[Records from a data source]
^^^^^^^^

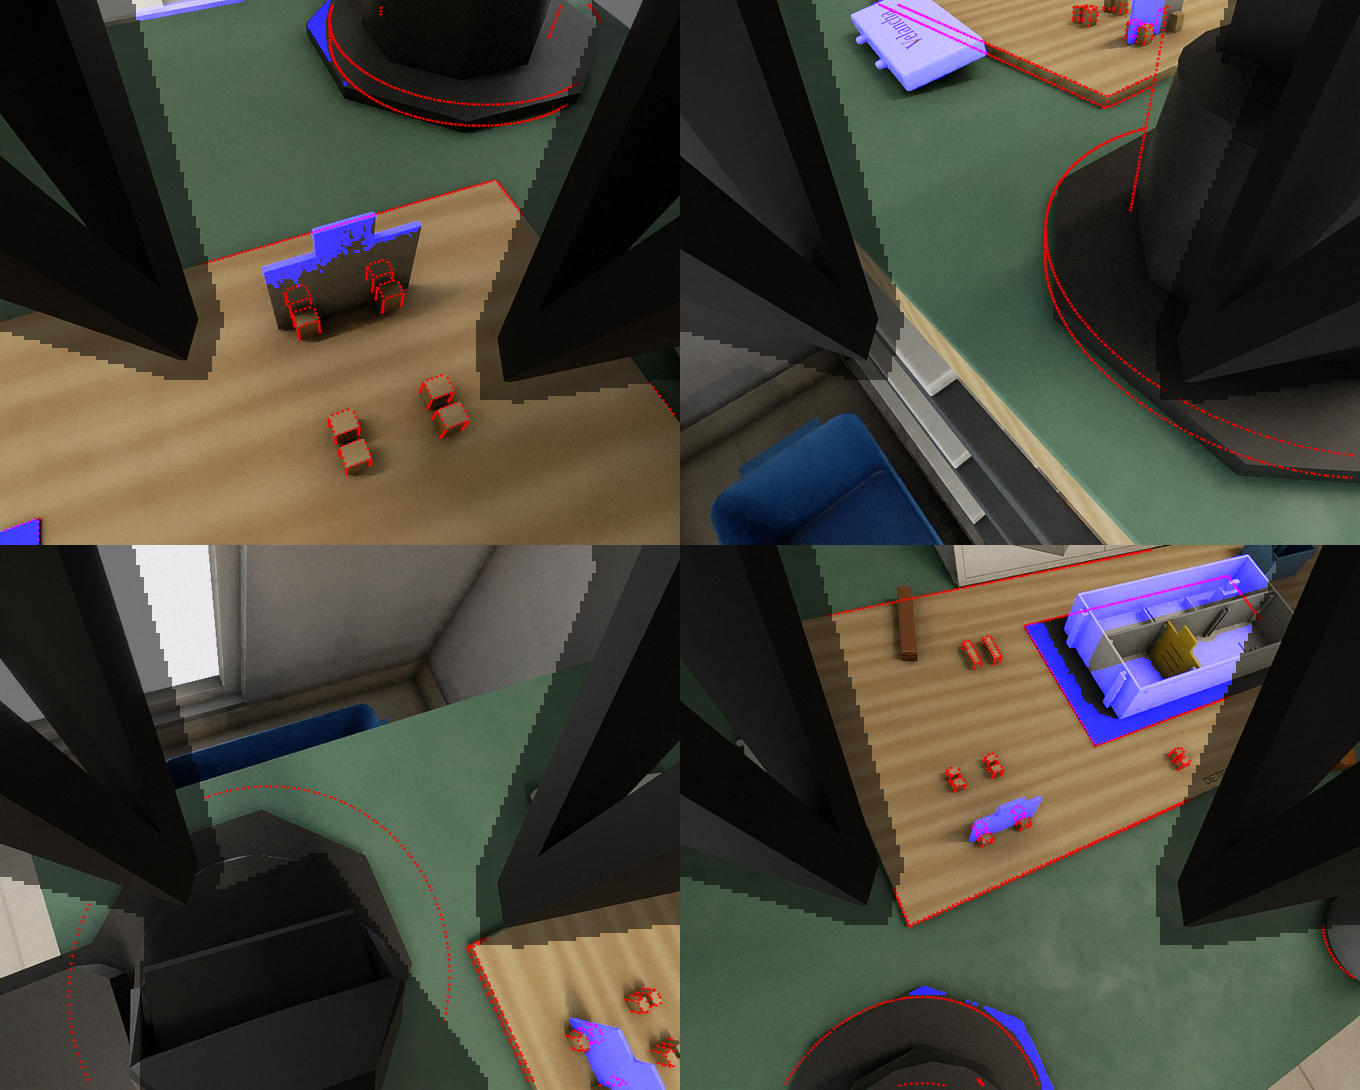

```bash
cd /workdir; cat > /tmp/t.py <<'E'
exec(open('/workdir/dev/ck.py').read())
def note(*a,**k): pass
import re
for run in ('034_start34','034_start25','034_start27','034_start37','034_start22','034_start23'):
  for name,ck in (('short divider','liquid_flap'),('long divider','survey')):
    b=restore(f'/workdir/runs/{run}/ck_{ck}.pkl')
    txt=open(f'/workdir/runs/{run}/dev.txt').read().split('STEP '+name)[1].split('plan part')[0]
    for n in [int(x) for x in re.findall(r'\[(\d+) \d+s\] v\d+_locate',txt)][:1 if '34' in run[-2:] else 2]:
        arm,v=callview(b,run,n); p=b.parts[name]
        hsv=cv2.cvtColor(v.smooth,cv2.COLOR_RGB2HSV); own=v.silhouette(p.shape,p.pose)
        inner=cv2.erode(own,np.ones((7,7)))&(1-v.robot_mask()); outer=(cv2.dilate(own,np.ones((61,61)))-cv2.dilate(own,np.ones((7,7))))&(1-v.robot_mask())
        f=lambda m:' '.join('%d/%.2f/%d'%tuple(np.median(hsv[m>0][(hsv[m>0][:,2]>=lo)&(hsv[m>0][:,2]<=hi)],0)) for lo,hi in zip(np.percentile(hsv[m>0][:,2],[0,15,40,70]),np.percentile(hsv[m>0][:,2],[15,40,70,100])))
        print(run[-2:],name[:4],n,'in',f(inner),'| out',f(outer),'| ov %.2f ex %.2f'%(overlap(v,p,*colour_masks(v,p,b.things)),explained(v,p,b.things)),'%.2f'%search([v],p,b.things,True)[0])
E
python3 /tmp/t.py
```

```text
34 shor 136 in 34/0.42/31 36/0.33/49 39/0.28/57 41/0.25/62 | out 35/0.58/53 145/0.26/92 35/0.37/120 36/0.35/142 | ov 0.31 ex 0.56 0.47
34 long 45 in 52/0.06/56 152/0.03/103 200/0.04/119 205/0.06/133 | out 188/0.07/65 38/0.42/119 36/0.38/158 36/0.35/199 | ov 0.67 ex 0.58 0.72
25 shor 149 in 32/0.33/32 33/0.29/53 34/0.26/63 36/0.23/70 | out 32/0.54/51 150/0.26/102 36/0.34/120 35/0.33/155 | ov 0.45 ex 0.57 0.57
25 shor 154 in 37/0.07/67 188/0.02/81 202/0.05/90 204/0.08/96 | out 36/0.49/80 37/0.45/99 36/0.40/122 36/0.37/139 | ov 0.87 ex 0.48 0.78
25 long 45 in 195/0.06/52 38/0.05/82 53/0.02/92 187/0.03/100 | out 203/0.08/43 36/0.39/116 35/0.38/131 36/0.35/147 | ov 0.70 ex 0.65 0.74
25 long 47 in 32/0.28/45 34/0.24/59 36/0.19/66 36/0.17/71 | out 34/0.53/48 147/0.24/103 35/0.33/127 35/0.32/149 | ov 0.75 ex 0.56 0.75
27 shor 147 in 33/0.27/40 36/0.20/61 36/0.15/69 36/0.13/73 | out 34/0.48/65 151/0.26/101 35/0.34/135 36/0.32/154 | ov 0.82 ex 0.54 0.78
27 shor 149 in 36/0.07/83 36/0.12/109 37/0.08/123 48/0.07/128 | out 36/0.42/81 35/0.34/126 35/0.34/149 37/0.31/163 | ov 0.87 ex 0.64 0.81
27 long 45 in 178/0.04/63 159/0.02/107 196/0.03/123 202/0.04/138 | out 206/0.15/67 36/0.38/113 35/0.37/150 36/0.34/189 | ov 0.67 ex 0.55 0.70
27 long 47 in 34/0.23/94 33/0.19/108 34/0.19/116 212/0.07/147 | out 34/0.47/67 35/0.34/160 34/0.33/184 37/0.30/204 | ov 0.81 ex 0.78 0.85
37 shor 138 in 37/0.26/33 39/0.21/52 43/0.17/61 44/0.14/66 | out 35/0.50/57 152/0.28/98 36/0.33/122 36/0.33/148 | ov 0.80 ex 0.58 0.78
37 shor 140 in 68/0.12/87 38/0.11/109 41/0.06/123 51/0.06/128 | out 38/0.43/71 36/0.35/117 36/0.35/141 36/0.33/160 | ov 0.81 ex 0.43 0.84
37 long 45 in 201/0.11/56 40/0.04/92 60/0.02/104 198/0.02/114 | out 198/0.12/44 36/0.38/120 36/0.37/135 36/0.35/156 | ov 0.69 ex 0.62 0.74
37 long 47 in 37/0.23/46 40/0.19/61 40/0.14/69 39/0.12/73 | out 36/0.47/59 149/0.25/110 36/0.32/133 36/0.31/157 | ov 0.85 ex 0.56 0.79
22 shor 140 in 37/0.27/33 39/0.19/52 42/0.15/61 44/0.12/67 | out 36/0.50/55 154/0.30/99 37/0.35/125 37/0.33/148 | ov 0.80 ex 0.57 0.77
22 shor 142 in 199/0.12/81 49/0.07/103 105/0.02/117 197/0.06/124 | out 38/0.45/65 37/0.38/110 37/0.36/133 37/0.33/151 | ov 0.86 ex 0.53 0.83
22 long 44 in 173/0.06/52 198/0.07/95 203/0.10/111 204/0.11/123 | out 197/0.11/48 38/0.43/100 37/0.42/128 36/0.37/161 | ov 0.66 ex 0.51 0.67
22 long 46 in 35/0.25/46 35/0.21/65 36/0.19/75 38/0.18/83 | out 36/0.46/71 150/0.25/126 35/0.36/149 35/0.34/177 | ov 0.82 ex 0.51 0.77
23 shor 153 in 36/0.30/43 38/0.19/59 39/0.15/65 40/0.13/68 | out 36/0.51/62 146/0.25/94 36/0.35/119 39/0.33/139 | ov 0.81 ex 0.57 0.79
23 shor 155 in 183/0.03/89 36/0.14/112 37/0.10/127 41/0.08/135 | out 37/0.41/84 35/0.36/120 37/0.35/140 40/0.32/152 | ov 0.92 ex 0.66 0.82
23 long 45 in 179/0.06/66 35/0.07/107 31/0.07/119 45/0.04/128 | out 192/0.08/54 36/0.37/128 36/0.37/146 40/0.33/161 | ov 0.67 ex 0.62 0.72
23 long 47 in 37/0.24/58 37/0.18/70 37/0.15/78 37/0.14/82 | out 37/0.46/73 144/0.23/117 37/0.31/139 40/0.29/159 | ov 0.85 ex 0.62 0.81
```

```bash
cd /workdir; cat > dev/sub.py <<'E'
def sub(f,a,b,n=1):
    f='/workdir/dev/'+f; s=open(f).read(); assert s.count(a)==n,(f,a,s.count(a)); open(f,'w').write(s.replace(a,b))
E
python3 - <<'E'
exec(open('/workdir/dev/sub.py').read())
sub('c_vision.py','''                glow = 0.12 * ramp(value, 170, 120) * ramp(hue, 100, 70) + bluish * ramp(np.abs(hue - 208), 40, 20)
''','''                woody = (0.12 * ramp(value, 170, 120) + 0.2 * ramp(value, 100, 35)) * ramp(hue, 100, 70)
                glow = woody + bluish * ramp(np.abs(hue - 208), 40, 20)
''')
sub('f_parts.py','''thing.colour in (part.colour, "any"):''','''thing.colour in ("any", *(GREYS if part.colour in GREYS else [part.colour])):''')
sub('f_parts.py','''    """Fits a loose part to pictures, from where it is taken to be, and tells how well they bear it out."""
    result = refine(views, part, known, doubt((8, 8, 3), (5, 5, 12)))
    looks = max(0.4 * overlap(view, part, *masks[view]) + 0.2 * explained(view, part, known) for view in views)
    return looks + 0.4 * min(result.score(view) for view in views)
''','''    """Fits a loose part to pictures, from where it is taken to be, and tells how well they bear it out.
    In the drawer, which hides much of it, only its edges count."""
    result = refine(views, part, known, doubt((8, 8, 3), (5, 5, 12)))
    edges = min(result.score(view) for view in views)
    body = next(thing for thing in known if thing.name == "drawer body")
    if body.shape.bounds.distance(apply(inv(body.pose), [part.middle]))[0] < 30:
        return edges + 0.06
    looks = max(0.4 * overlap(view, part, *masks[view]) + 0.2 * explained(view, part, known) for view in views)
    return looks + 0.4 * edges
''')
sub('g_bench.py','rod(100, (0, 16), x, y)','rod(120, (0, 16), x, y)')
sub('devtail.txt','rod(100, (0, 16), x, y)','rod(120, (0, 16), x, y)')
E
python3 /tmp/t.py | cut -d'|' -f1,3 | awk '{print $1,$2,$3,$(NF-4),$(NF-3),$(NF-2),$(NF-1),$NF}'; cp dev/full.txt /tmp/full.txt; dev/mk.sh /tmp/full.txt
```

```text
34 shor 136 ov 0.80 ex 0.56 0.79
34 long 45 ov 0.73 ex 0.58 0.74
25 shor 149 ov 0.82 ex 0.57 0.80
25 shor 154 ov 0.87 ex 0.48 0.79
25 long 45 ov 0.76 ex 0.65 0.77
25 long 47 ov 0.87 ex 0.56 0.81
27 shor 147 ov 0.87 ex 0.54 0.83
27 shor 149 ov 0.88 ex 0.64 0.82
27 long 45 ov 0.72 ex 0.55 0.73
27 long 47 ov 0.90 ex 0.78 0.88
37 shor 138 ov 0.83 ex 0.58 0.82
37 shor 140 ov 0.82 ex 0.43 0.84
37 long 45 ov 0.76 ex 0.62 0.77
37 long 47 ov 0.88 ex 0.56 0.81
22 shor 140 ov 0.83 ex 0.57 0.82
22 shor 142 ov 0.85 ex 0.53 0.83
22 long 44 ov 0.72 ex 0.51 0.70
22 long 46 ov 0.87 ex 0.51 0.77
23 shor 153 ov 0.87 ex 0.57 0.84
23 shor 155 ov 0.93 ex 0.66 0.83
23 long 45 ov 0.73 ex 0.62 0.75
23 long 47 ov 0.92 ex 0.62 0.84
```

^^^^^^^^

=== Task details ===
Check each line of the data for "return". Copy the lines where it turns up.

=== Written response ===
    return looks + 0.4 * min(result.score(view) for view in views)
        return edges + 0.06
    return looks + 0.4 * edges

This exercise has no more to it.